Hi,
We dealt with quite a few of the issues you spoke about within our adoption process. You have to consider that the approval process itself takes quite a long time, and the action of remedying some of the concerns, showing you can react to feedback, and determining how you react to potentially stressful social worker questioning is part of the process.
I'll use one example of the type of questions they may ask and the things we did to be considered. For context, I'm significantly overweight but my partner is not. We've just been approved, but it was a bit if a slog and this was something that was talked about quite a lot, so so know how hard it its! Ive written quite a long post, but hopefully some of these tips might be helpful or thought provoking. None of the questions are for you to actually answer now or in public, but just to think about!
So for instance with your weight, they might ask whether you know how overweight you are, what the consequences are of being overweight, what your triggers about food are etc and then (which I think is the important part) consider how you react. Are you defensive, reactive, passive? Were you completely clueless about it (not great) or did you have an understanding of your body and evidence that you are working on being as healthy as possible (you have an exercise programme and have, for example, joined some sort of slimming club, or gym etc). Do you model the behaviour you want your children to follow? When it is mentioned, do you get upset in the moment (like when a child is angry and says hurtful things when they are dysregulated)? Will you be devastated because a professional may say they don't think you can handle children with significant food issues? (would you recognise if they keep asking for more food when they aren't hungry do you recognise its possibly an emotional reaction and you know that because that's how you handle it yourself and you've done xyz to deal with this and so can help a child) etc. Do you have a coherent and consistent narrative about the factors surrounding your weight that fits with the rest of your own life story work? Have you done reading about children/food/trauma, and what were your thoughts on it? How does your partner feel about your weight, and do they support you with being healthy or do they suggest another takeaway and chocolate? (Not that I'm saying that's always bad, but it's about reflecting on how you work through these things as a couple)
There are ways that even with a high BMI you can turn it into if not a positive, the less of a negative that could be viewed positively. None of them are compulsory, but are ideas about ways you could demonstrate awareness.
Joining a weight loss organisation that issues weight loss certificates, speaking about these in a positive way. Also a good way to build local support networks and talk about specific issues with likeminded people. Plus there were lots of mums from local schools there who were willing to talk to me abouts schools in the area, so it whittled a few from my list.
Showing that you have resolved any body confidence issues- for example would it affect you going to the gym because you are nervous about being "the fat one" or do you do it anyway? Talk about how you resolved whatever that may be.
Showing you have spoken to your GP about weight management.
Developing a sustained exercise plan that is tracked- for example couch to 5k, a gym programme, sponsored walks etc
Including reading about trauma and food issues
Genuinely reflecting on your weight and the reasons- is it medical, boredom, emotional, a combination, and then exploring how you have considered that throwing a child into the mix might exacerbate any of these.
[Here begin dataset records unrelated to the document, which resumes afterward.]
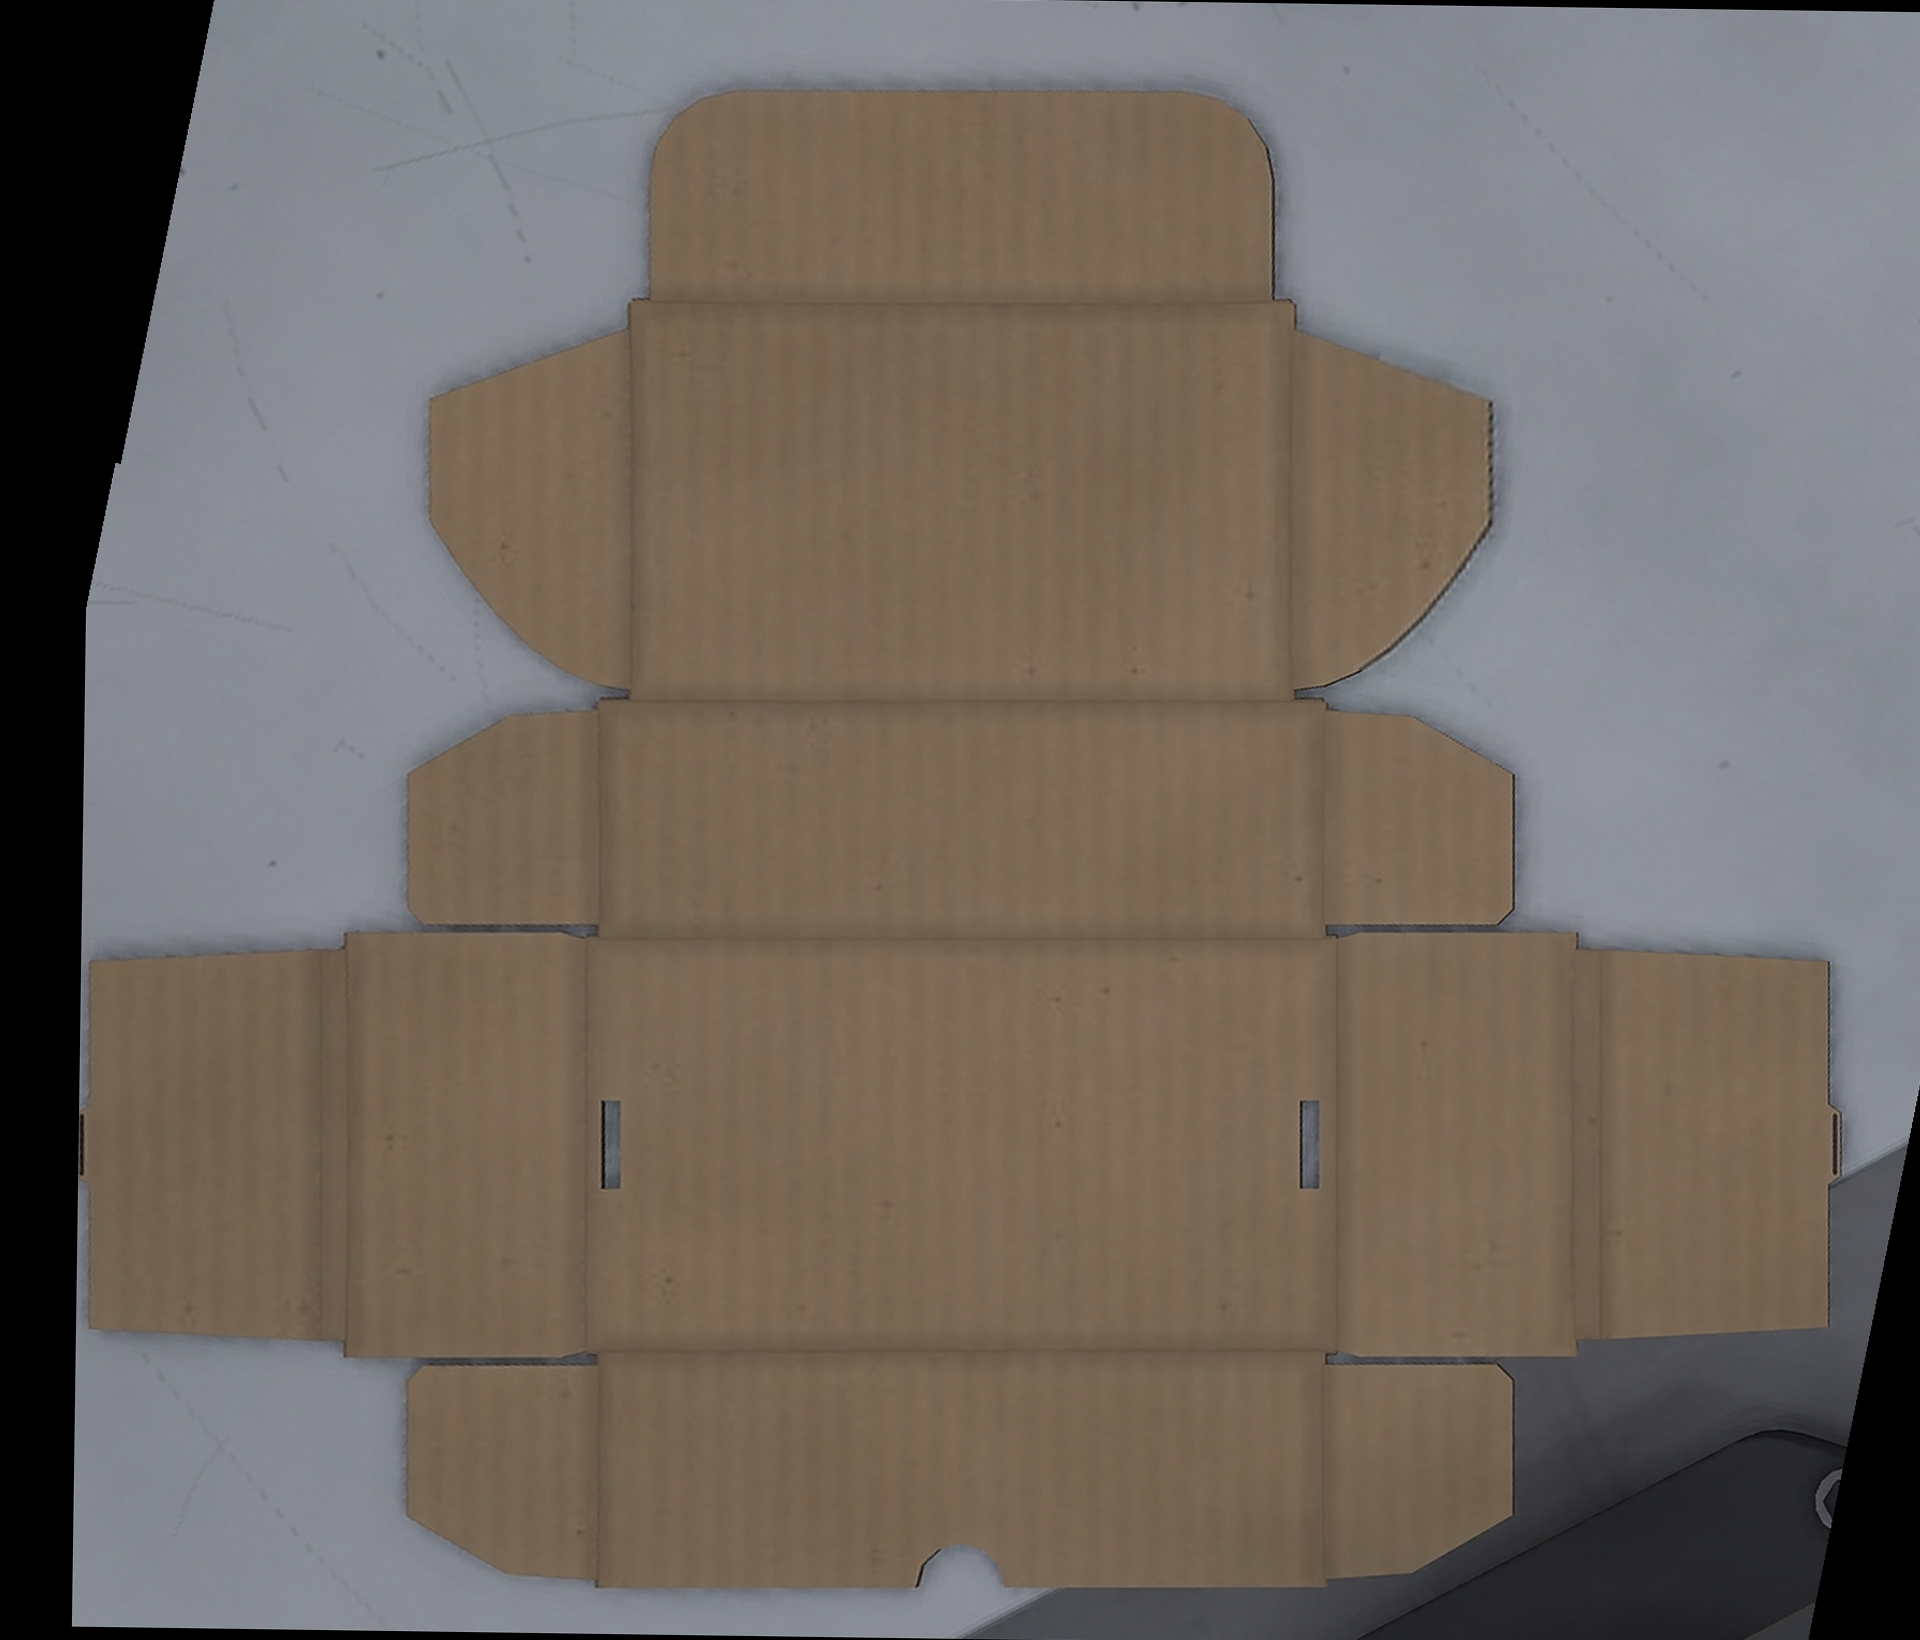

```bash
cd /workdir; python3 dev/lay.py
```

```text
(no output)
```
What meals would you plan for a child and why?
Doing exercise things with your partner- running (or walking!) registered races like the race for life as a couple shows you are supportive of one another, maybe you got a joint gym membership. If you get sponsored by your network it can show you have their buy in and support
If you are observed with children, make sure there are opportunities to show you are physically active- run around a few times after the children (sounds daft, definitely was mentioned in our reports). Going to a park and playing racing games worked
Exploring holiday options, do you go to the beach and lounge about or do you go on plenty or bracing hikes with lots of fresh air?
What do you imagine your life with children be like? Will exercise and healthy eating be part of it? How?
Looking into body positivity vs body neutrality movements and whether either of those chime with you and why
Have you considered therapy/surgery and why or why not? Whatever response you give needs to be thoughtful, and is OK but you need to show you have a rationale for engaging with the services you do or don't.
These are all things that we considered and reflected on, and then became practical ways of actually showing we were living the values we said we had. It's interesting because my weight didn't change much (a couple of lbs, which isn't much in the grand scheme of things) but you need to focus on the emotions around it. I felt really defensive- I had been working a lot on self esteem about how I looked, but then realised I felt quite defensive about how much emphasis was put on exercise until I did reading about trauma and how movement is fundamental to supporting lots of work with traumatised children.
Its the same with mental health- are you a competent agent and advocate within your own life, with a clear, proactive understanding of what options you have and the outcomes etc. It can be helpful to write it down or work out which bits are emotional.
Basically, what I'm saying is that the process itself is significant and insightful, and you can definitely start the ball rolling with any weight loss if that's a barrier you can see, but doing it with a clear intention as to why and what you are going to get out of it may help with any reflections later on so that if they move from being barriers to being positives. I hope this is helpful!
Tl;dr: don't let weight be an issues, just have a plan as to what you are doing about it and the reasons behind it!